The donut-shaped asteroid belt is located between the orbits of Mars and Jupiter.
Sun
Jupiter trojans
Planetary orbit Asteroid belt
Hilda asteroids
NEOs (selection)
Asteroids except for the largest, Ceres, are classified as small Solar System bodies and are composed mainly of refractory rocky and metallic minerals, with some ice. They range from a few metres to hundreds of kilometres in size. Asteroids smaller than one meter are usually called meteoroids and micrometeoroids (grain-sized), depending on different, somewhat arbitrary definitions.

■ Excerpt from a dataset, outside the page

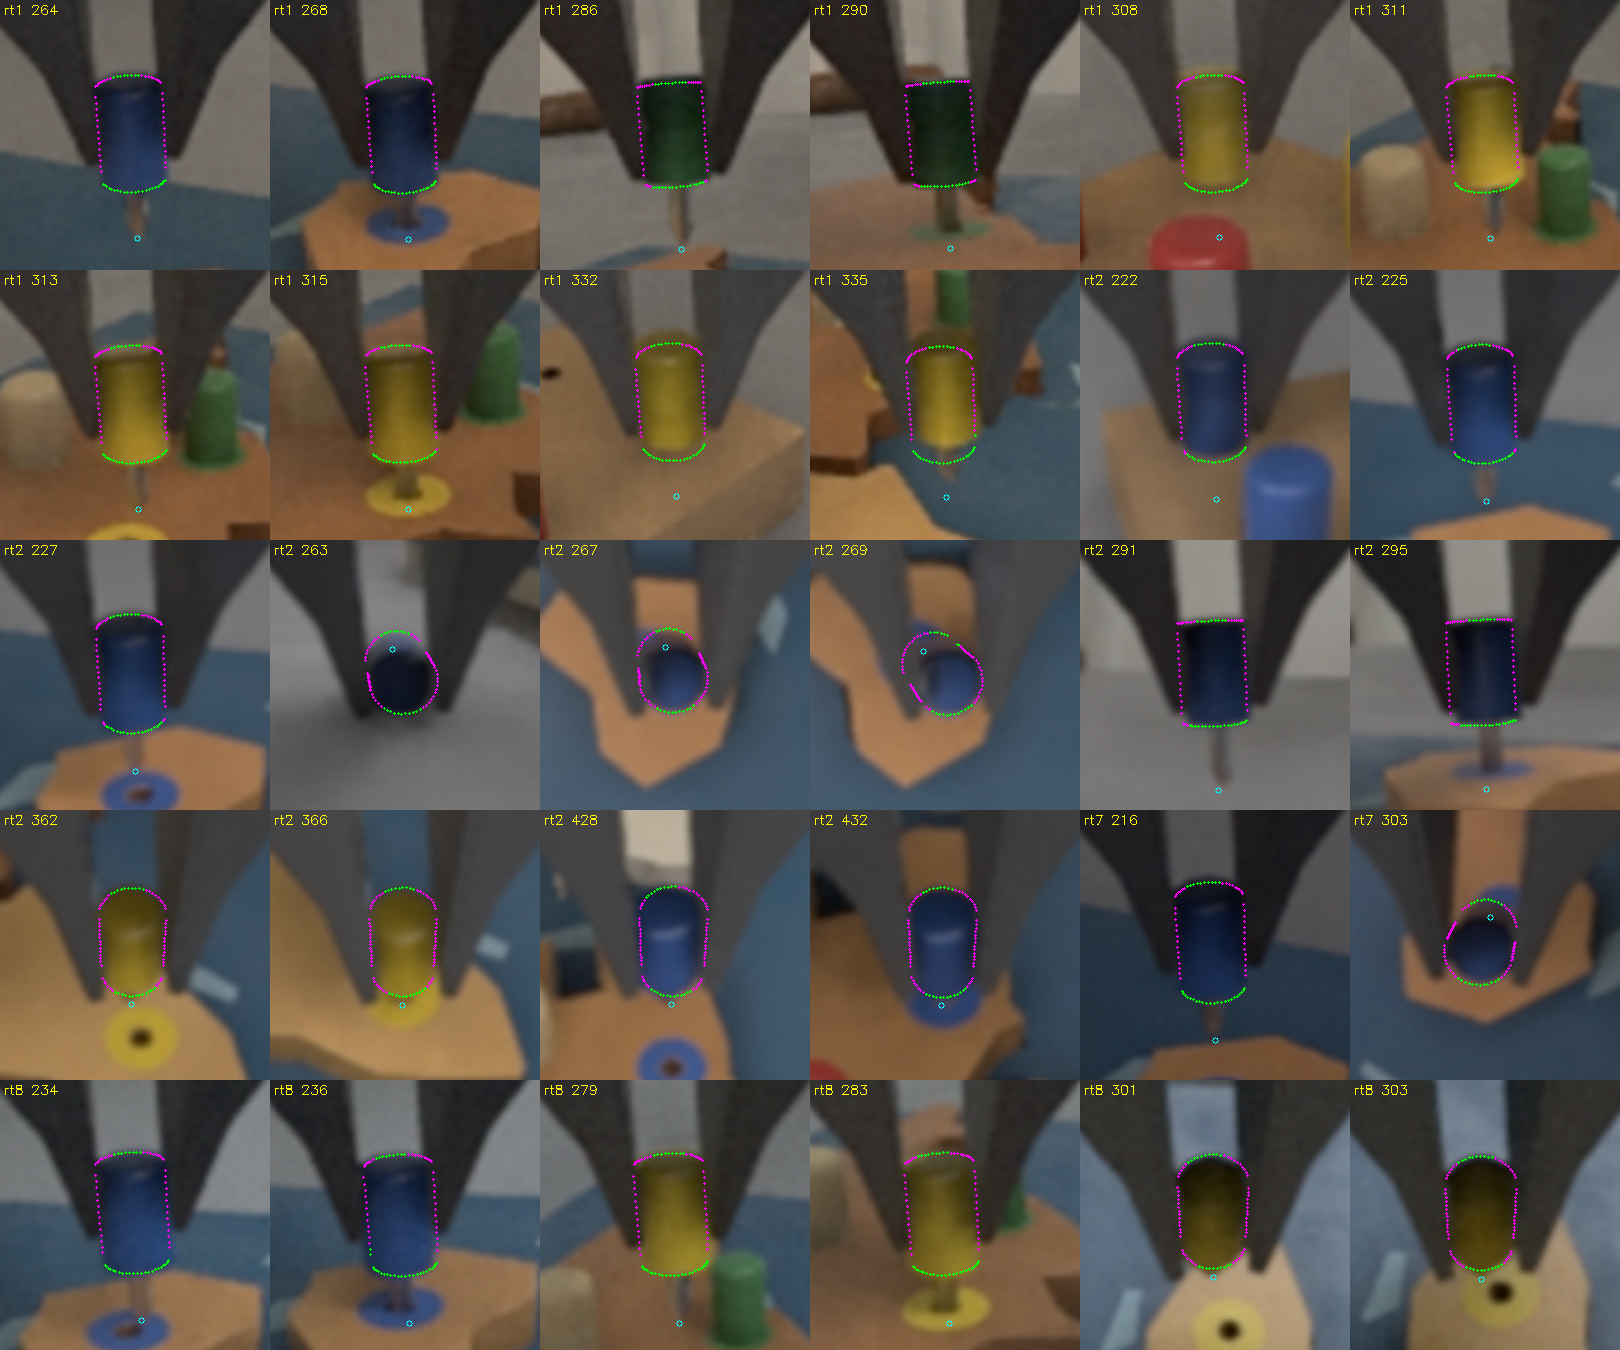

The asteroid belt occupies the orbit between Mars and Jupiter, between 2.3 and 3.3 AU from the Sun. It is thought to be remnants from the Solar System’s formation that failed to coalesce because of the gravitational interference of Jupiter. The asteroid belt contains tens of thousands, possibly millions, of objects over one kilometre in diameter. Despite this, the total mass of the asteroid belt is unlikely to be more than a thousandth of that of Earth. The asteroid belt is very sparsely populated; spacecraft routinely pass through without incident.

Ceres

Ceres – map of gravity fields: red is high; blue, low.
Ceres (2.77 AU) is the largest asteroid, a protoplanet, and a dwarf planet. It has a diameter of slightly under 1000 km, and a mass large enough for its own gravity to pull it into a spherical shape. Ceres was considered a planet when it was discovered in 1801, and was reclassified to asteroid in the 1850s as further observations revealed additional asteroids. It was classified as a dwarf planet in 2006 when the definition of a planet was created.

Asteroid groups
Asteroids in the asteroid belt are divided into asteroid groups and families based on their orbital characteristics. Asteroid moons are asteroids that orbit larger asteroids. They are not as clearly distinguished as planetary moons, sometimes being almost as large as their partners. The asteroid belt also contains main-belt comets, which may have been the source of Earth’s water.

Jupiter trojans are located in either of Jupiter’s L4 or L5 points (gravitationally stable regions leading and trailing a planet in its orbit); the term trojan is also used for small bodies in any other planetary or satellite Lagrange point. Hilda asteroids are in a 2:3 resonance with Jupiter; that is, they go around the Sun three times for every two Jupiter orbits.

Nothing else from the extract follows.